2022 Hyundai Santa Cruz – Features, Design, Interior and Colors. It’s an exciting time for truck buyers interested in affordable options with modest capabilities. The midsize Honda Ridgeline looks better than ever, and smaller—and cheaper—options are on the horizon. The Ford Maverick is poised to become the least expensive gasoline-electric hybrid vehicle, let alone truck, on the market. And now we have pricing information for the 2022 Hyundai Santa Cruz pricing, so we can finally compare it to its forthcoming compact arch-rival from the Blue Oval.

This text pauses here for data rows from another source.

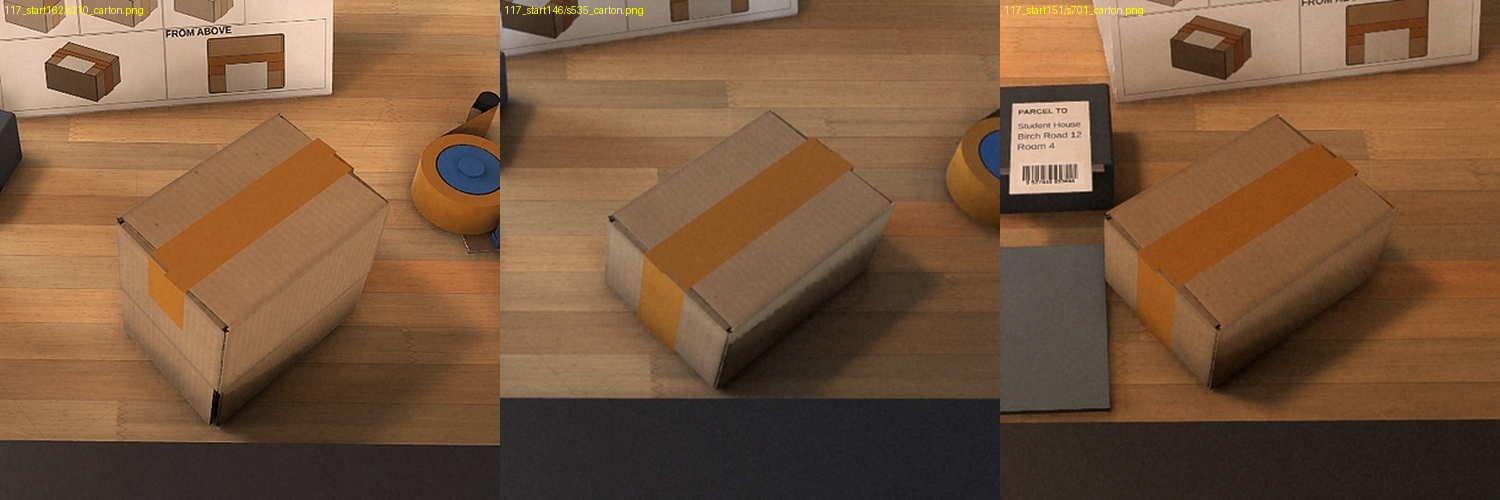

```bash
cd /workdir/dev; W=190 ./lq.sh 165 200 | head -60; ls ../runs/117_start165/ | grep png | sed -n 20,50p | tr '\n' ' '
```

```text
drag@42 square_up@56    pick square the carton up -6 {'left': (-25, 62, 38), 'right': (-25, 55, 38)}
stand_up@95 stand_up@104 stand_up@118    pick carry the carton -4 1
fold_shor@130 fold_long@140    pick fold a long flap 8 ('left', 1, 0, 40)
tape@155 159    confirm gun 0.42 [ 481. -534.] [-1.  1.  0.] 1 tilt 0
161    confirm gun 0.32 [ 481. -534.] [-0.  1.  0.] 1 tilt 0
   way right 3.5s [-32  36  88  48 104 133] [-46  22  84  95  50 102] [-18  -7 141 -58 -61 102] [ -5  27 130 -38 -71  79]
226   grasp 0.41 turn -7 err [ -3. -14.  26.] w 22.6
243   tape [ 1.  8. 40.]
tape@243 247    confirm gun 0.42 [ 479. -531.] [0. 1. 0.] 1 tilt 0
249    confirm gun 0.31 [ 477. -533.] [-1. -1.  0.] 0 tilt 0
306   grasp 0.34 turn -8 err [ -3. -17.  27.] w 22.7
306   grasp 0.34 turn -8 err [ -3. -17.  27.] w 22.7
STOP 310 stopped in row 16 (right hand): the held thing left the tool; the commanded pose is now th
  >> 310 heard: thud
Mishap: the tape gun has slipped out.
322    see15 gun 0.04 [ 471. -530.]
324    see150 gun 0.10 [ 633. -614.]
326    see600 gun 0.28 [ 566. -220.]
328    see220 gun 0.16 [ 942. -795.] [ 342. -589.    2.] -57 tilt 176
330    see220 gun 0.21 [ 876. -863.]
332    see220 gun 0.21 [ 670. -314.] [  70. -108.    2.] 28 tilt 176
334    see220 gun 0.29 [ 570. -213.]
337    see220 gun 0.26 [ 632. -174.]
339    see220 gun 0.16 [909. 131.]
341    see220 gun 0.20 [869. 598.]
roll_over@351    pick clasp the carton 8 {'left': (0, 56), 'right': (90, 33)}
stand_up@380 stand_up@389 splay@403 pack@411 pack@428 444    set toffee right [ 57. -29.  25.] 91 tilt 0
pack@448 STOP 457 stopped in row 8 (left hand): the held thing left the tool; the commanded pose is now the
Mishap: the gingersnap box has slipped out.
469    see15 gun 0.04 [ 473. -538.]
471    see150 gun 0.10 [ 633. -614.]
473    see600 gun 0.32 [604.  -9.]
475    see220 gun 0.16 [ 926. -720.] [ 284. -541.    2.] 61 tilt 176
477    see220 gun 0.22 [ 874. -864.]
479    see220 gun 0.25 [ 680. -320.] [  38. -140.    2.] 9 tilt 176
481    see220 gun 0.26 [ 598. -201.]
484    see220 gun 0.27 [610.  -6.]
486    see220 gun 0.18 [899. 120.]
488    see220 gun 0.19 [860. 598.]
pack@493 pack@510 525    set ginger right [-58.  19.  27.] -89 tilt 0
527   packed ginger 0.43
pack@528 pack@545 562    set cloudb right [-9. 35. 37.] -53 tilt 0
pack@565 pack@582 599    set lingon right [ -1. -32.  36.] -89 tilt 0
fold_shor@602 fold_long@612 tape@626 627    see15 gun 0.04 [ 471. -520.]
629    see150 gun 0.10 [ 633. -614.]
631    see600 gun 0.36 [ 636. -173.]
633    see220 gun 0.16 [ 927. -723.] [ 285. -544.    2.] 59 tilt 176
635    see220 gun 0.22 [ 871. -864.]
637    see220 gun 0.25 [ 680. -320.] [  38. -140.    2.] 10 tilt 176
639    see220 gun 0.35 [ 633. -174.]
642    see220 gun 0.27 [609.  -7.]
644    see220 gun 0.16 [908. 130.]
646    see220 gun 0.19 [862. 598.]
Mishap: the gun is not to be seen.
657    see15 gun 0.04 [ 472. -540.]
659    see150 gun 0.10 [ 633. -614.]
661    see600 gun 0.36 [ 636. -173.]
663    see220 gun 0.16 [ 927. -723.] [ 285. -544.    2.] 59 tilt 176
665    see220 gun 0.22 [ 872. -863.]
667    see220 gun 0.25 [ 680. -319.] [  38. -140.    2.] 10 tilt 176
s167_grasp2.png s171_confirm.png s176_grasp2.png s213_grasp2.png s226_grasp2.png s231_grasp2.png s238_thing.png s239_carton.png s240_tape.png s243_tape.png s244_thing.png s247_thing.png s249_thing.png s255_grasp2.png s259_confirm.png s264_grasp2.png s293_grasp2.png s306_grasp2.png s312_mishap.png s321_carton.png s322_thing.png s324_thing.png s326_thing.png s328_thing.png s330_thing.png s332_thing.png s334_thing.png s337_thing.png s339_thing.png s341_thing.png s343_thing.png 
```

The starting price is revealing: a 2022 Santa Cruz SE, with front-wheel-drive and the base 2.5-liter I-4, will retail for $25,175. This puts it thousands above the lowest-priced Ford Maverick, which retails for $21,490 in its base FWD hybrid form. It also vaults the Santa Cruz into the realm of ultra-stripped midsize trucks. A base 2021 Toyota Tacoma Access Cab (better known as an extended cab) with the rear-seat-delete option will ring in at just $25,780—$605 more than the Santa Cruz (which, it should be said, has rear seats; with the rear seats in place, the Tacoma starts at $27,495). No doubt, the Santa Cruz is closer in price to the Tacoma than it is to the Maverick.
To step into an all-wheel-drive base SE, you’ll be looking at dropping $26,675. And to get a turbocharged Santa Cruz, you’ll need to select the SEL Premium trim, which starts at $36,865. Take a look at the complete price breakdown for the 2022 Hyundai Santa Cruz below.
SE 2.5L 4-cyl. 8-speed automatic, FWD / $25,175
SEL 2.5L 4-cyl. 8-speed automatic, FWD / $28,375
SEL Activity 2.5L 4-cyl. 8-speed automatic, FWD / $31,645
SE 2.5L 4-cyl. 8-speed automatic, AWD / $26,675
SEL 2.5L 4-cyl. 8-speed automatic, AWD / $29,875
SEL Activity 2.5L 4-cyl. 8-speed automatic, AWD / $33,145
SEL Premium 2.5L Turbo 4-cyl. 8-speed automatic, AWD / $36,865
Limited 2.5L Turbo 4-cyl. 8-speed automatic, AWD / $40,905
If we’re talking numbers, the Santa Cruz’s fuel economy figures must be addressed. Remember, we don’t have official EPA estimates for the Ford Maverick yet, though Ford estimates the truck will achieve 40/33/37 mpg city/highway/combined in hybrid guise. Meanwhile, the Santa Cruz rings in with EPA estimates as follows:
Santa Cruz 2.5L FWD: 21/26/23 mpg (city/hwy/combined)
Santa Cruz 2.5L AWD: 21/27/23 mpg (city/hwy/combined)
Santa Cruz turbo 2.5L AWD: 19/27/22 mpg (city/hwy/combined)
Those figures give the Santa Cruz a slight advantage over most, but not all, midsize pickups. But we won’t know the full value and fuel economy picture until the EPA’s estimates for the turbocharged Ford Maverick are revealed.
Of course, the Santa Cruz out-muscles the slightly larger but narrower Ford Maverick in other ways. Its tow rating easily exceeds its Ford competitor, offering 3,500 pounds towing as standard and 5,000 pounds with all-wheel drive. Meanwhile, the Maverick can tow 2,000 pounds out the gate and up to 4,000 pounds with the optional 4K Tow package. The Santa Cruz also offers a slightly higher overall payload rating. In terms of bed utility, it’s almost a draw: the Maverick offers two additional inches of length, but the Santa Cruz provides two standard bed storage cubbies and a lockable underfloor trunk.